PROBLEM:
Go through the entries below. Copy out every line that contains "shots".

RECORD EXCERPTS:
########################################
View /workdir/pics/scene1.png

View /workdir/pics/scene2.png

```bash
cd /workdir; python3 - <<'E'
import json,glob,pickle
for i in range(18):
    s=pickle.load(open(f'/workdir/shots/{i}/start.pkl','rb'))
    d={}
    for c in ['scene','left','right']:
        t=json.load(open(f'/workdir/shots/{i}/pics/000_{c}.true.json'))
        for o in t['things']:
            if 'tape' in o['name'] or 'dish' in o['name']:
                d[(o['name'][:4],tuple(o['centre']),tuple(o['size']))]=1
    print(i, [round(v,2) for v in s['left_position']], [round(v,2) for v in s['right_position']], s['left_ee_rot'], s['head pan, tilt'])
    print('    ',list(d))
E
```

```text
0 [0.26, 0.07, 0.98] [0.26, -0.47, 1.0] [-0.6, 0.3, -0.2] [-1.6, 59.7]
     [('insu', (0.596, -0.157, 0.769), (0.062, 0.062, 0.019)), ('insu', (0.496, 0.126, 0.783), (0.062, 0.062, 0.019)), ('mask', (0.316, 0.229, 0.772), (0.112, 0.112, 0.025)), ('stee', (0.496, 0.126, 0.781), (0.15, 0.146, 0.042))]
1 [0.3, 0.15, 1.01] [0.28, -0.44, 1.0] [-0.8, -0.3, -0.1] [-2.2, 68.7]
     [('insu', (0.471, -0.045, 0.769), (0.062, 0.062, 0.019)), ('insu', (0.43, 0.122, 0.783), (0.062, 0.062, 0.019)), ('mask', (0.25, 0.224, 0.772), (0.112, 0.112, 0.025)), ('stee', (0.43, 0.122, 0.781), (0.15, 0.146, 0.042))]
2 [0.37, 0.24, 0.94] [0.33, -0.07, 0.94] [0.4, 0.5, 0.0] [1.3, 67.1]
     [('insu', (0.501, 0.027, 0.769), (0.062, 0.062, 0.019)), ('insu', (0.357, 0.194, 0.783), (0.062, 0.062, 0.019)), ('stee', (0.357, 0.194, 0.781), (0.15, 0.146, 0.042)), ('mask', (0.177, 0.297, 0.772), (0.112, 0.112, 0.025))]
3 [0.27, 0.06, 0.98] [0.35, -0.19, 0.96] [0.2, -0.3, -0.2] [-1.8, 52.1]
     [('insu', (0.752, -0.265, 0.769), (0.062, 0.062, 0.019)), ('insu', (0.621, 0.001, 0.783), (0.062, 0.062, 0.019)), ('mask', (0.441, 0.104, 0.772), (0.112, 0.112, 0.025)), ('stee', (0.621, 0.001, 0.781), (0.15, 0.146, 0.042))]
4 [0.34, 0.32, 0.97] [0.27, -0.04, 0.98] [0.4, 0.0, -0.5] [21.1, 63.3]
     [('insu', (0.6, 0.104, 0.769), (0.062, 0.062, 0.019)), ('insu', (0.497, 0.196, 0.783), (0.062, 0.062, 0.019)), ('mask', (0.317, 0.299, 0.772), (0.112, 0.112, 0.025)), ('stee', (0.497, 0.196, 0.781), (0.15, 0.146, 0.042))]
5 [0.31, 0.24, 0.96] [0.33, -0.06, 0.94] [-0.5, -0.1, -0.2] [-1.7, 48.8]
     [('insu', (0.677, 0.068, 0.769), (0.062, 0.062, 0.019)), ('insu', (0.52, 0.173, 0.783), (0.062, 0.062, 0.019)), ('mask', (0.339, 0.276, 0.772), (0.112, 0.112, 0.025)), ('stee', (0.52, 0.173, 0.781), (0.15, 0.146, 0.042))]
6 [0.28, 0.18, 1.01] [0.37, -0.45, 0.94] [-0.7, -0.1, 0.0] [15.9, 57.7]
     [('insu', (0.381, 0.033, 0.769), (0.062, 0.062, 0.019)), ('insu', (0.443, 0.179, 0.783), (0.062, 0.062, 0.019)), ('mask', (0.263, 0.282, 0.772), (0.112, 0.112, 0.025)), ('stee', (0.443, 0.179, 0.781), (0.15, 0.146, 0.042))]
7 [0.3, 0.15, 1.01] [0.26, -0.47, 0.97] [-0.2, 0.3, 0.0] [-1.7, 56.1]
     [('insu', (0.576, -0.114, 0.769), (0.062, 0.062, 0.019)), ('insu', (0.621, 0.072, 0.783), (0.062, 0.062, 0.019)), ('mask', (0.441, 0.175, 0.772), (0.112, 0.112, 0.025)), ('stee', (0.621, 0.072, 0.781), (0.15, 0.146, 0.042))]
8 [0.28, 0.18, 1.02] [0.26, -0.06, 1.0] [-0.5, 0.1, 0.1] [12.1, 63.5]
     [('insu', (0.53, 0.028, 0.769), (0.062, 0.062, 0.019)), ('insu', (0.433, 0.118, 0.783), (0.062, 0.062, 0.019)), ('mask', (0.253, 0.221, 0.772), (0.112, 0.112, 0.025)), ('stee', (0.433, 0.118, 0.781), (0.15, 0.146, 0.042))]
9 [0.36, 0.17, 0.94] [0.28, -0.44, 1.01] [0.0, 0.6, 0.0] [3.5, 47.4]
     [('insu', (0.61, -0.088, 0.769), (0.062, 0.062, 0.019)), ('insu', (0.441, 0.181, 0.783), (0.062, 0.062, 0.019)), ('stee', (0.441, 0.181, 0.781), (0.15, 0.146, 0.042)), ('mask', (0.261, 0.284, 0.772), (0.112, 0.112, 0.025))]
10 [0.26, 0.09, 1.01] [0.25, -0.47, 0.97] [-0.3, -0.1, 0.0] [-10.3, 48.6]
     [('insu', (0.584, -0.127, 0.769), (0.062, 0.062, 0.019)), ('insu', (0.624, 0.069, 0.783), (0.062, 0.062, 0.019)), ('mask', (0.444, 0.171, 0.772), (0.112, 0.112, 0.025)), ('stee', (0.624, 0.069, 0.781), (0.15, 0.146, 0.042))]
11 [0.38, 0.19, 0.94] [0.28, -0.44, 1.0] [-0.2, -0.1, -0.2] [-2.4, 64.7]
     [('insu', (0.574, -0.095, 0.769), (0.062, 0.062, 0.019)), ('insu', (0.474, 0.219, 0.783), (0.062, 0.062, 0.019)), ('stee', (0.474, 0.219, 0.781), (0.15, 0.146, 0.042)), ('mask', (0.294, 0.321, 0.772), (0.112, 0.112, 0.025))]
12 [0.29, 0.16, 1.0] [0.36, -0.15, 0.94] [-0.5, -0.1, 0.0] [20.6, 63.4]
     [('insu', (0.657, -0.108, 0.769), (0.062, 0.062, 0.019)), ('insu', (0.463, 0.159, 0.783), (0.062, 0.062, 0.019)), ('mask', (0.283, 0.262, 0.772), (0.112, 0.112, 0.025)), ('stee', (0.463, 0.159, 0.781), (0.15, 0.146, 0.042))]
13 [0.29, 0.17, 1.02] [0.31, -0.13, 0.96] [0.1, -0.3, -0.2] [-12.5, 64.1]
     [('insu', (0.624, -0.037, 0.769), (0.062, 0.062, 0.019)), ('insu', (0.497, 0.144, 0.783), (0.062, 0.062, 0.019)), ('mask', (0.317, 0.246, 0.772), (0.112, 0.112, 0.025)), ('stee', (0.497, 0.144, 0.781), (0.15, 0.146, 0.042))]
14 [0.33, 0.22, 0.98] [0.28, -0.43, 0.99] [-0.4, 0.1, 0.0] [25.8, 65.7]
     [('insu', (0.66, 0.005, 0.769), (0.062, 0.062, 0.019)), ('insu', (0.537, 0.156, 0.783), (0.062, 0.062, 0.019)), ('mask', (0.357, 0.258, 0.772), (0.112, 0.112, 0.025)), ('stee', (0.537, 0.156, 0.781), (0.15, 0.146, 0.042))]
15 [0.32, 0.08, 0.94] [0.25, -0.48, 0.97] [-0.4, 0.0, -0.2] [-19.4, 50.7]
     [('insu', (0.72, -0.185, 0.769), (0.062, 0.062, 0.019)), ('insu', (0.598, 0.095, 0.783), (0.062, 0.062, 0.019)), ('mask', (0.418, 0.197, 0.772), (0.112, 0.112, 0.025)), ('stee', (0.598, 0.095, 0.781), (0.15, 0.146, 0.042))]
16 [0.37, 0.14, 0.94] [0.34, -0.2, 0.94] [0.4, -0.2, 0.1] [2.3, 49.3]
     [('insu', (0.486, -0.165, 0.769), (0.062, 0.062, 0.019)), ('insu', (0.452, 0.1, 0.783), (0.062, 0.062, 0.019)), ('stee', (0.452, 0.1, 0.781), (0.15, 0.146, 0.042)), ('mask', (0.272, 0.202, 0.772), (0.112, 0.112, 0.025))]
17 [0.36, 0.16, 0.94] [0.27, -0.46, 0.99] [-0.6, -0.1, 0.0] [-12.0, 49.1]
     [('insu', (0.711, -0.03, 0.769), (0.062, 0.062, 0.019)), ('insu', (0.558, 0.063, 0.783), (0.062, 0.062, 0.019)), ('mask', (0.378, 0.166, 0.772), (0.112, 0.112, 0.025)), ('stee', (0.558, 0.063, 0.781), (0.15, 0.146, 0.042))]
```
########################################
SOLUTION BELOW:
    s=pickle.load(open(f'/workdir/shots/{i}/start.pkl','rb'))
        t=json.load(open(f'/workdir/shots/{i}/pics/000_{c}.true.json'))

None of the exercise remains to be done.